Mi gran amiga Julia.
Cuánta generosidad y cuánto de ti hay en tus palabras. Me diste un vuelco con tu carta. La leo, la releo, no me canso, la leo y la releo. Un zambullido en la memoria: esos días raros, simbólicos, determinantes. Cuántas ventanas abriste en esos días. Cuánto me salvaste.
Hemos hablado algunas veces de lo que significó ese mes en Panamá, aunque nunca, nunca de esta manera. Esta apertura con la que te entregas en tu carta, qué regalo.
Vamos a ese momento.
Unas máquinas para ejercitarse bajo un sol desvergonzado, me cuentas que para editar videos hay que encerrarse en una profunda oscuridad, hay que cuidar los ojos. En las tardes, expandes textos, imágenes, tijeras, dices hacer collages. Son piezas de arte que expones en la sala para que opinemos. Algunos ya son cuadros. Son también poemas. Otros serán parte de un libro que aún desconocemos. Pones tus vinilos a sonar y buceas entre retazos de papel. Mira, ¿te gustan?, me dices al rato. Yo te escucho desde la habitación que me has brindado, desde donde trabajo de 11 de la mañana a 9 de la noche. Nunca me adapté a los horarios de tu casa que, por cierto, son los horarios universales. Lees, me muestras tu biblioteca, me prestas un libro de cartas de Cortázar, yo te presto los diarios de Bukowski. Aún no sé si me gusta Bukowski, creo que me cae mal y quiero saber qué piensas de él. Vemos la toma de posesión de Petro por televisión, entera, como una telenovela. Yo pensaba que iba a verla en directo, que iba a poder bajar a la Plaza de Bolívar, como cuando voy por un buñuelo o por un mango biche.

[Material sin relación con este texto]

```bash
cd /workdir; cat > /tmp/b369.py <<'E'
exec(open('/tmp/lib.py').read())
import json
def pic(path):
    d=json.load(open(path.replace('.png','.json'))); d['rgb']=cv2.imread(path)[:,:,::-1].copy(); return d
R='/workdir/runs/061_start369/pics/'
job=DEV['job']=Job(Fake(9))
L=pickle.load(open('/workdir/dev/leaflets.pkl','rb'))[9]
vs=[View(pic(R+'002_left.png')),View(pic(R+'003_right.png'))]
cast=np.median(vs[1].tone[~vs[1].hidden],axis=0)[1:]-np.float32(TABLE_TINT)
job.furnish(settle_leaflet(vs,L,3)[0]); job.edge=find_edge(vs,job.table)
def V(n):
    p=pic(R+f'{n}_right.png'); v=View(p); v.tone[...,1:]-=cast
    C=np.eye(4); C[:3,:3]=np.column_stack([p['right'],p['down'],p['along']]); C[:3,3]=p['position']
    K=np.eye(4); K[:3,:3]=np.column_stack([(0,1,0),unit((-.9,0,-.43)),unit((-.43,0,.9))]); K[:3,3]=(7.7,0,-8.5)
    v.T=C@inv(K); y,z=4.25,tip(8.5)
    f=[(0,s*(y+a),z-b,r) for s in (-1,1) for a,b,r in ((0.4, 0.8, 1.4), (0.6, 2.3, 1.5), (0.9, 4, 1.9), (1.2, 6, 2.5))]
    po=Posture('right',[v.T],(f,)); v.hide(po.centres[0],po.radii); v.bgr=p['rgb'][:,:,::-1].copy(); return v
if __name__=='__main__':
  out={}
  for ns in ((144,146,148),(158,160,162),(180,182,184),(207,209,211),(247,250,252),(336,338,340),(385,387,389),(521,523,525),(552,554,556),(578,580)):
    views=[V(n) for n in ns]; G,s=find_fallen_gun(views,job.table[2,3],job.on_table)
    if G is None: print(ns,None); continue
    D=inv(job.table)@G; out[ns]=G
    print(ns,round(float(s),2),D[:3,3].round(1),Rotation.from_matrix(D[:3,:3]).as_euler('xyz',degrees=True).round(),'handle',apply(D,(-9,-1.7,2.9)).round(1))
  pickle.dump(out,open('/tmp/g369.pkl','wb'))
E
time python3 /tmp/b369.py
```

Recuerdo esa lengua insondable de los abogados migratorios. Las preguntas diarias y la única frase que pude comprender: no puedes pedir la visa desde Panamá, debes pedirla desde España. La fuga a Panamá, entonces, ¿para qué? Supongo que fue para aprender de la espera, de las esclusas, de los buques mercantes. Para que nos encontráramos y nos reconociéramos. ¿Hacia dónde fueron esos barcos cuando los perdimos de vista?
También recuerdo esa mañana traslúcida de finales de septiembre, inicios del otoño. Ya en Madrid: se inadmite la solicitud debido a inconsistencias en la información suministrada en las múltiples solicitudes de visa realizadas ante el ministerio. No sé por qué llevo tantos años insistiendo para quedarme en Colombia.
La espera de un permiso que nunca llegó me catapultó hacia la huida, unas cajas armadas a última hora se apoderan del polvo en una casa bogotana abandonada de la que salí corriendo. Del Atlántico al Pacífico: la sala de espera de un veredicto. Panamá, la Gran Colombia y su grieta abierta para el tránsito se anunciaban como el irremediable infierno. Pero resultó ser un pasadizo de aguas tranquilas; con amenaza constante de borrascas, pero, al fin y al cabo, de aguas tranquilas. Me abriste las puertas del mar. Como si en un descenso hacia el hueco infinito, una mano dijera ven, no es necesario, ven que hay sol. Y juntas nos detuvimos y fijamos la mirada al Canal, esa vía acuática de medidas exactas, de colosales mecanismos y de barcos inmensos con sus personas diminutas y sus saludos tan distantes de nuestros mundos hechos de palabras y papeles recortados.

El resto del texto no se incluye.